Here at Endeavour Partnership, we have received an increasing amount of enquiries regarding the revised IR35 provisions which were due to be implemented on 6 April 2020. The changes were expected to impact medium to larger-sized companies in the UK.
Today, the Government has announced that as a direct result of the impact of COVID 19, the implementation of new off-payroll working rules will be postponed to 6 April 2021. The decision was announced in the House of Commons as part of the £330billion financial package to help the UK economy during this period of unprecedented uncertainty. Understandably, the Government believes that now is not the right time to introduce new tax changes to contractors when the long term effects of the pandemic are wholly unknown.
What is IR35?
IR35 was introduced to tackle perceived tax avoidance, as HMRC believed that some individuals may have been avoiding paying employee income tax and NI Contributions by supplying their services through an intermediary (usually a personal service company (PSC)) to an end-user client, and paying themselves dividends via the intermediary to save tax.

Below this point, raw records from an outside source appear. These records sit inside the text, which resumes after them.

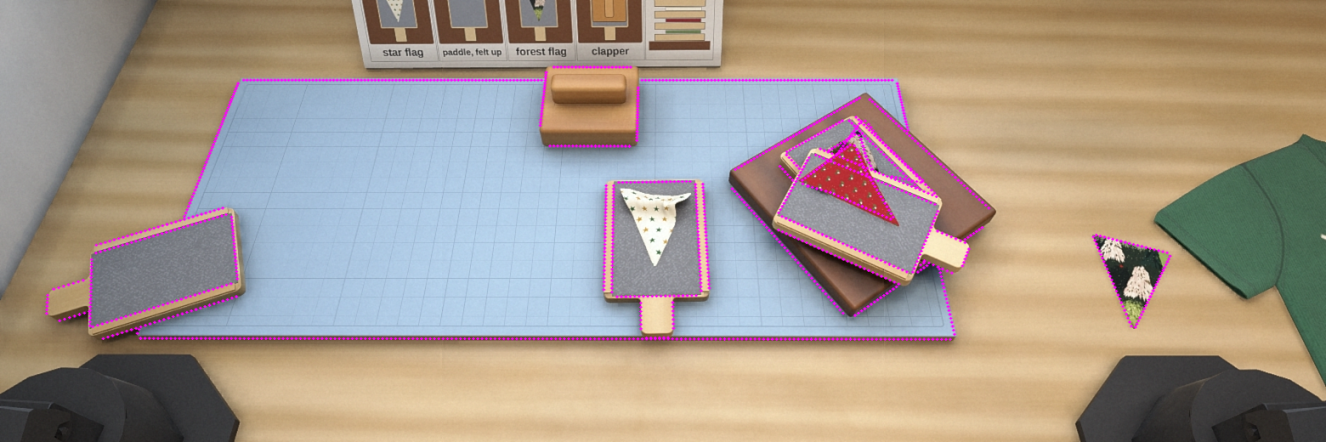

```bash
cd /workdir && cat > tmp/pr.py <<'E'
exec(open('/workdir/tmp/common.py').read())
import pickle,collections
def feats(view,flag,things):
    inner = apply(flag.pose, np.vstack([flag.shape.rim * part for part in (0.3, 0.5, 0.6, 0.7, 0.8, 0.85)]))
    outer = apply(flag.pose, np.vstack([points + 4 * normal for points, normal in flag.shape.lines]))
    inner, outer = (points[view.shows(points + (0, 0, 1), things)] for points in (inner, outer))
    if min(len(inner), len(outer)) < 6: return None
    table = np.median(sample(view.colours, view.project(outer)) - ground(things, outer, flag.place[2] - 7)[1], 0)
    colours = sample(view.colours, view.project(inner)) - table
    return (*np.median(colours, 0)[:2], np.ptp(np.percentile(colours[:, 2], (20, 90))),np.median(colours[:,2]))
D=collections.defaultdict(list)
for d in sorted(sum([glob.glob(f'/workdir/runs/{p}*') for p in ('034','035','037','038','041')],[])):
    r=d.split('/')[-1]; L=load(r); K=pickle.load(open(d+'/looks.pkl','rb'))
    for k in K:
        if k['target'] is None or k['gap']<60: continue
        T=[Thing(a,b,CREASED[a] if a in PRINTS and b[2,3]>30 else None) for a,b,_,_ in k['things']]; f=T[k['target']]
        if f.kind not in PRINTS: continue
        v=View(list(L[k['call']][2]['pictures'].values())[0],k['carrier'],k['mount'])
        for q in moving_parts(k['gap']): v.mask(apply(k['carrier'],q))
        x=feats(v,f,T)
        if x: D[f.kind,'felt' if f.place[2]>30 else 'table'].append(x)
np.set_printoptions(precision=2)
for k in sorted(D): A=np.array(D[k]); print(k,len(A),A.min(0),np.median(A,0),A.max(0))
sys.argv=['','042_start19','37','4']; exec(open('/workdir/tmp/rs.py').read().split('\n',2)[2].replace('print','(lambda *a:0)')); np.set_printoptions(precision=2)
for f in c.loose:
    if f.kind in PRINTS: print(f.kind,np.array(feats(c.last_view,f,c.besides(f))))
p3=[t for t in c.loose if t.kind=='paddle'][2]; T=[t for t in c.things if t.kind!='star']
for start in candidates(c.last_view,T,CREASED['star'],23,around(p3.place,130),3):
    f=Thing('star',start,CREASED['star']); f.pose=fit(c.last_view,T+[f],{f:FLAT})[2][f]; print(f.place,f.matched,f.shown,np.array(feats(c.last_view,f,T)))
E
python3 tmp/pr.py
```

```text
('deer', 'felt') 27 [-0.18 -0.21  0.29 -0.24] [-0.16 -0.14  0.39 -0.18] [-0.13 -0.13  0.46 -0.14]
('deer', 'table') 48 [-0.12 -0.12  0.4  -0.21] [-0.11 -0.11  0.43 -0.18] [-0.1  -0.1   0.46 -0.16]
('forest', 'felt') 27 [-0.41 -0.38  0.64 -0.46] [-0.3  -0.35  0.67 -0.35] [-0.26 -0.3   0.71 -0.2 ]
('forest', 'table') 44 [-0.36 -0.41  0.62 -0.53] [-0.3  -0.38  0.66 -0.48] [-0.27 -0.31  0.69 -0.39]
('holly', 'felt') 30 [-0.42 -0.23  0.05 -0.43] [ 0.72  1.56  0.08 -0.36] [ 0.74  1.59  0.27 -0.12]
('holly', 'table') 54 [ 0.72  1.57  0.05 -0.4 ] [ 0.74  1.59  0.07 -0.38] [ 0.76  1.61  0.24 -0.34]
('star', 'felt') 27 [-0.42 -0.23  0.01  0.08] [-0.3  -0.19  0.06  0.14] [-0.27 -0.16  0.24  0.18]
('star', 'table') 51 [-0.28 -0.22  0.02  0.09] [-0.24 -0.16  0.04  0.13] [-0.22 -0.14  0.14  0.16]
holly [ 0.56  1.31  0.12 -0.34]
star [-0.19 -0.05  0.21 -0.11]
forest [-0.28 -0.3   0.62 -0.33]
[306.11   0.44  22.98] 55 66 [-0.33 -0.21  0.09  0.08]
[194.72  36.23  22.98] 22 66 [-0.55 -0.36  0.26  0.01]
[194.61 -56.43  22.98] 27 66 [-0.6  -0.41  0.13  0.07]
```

The IR35 requires the intermediary to determine whether or not the individual worker would have been a deemed employee of the end-user client, but for the existence of the intermediary. If the individual worker would have been deemed an employee, then the intermediary was required to operate payroll in relation to the individual and treat them like an employee, making deductions for income tax and NI Contributions on the fees received.
What does the postponement mean?
It was stated by the Chief Secretary to the Treasury that the current position “is a deferral and not a cancellation, and the Government is still committed to making sure that people working like employees through their own limited company, pay broadly the same tax as those employed directly”.
Due to the postponement, the current tax regime for contractors still stands. However, affected companies who were preparing for the implementation this year should take advantage of the additional time that has been given to them, to review their contractual arrangements in readiness for April 2021.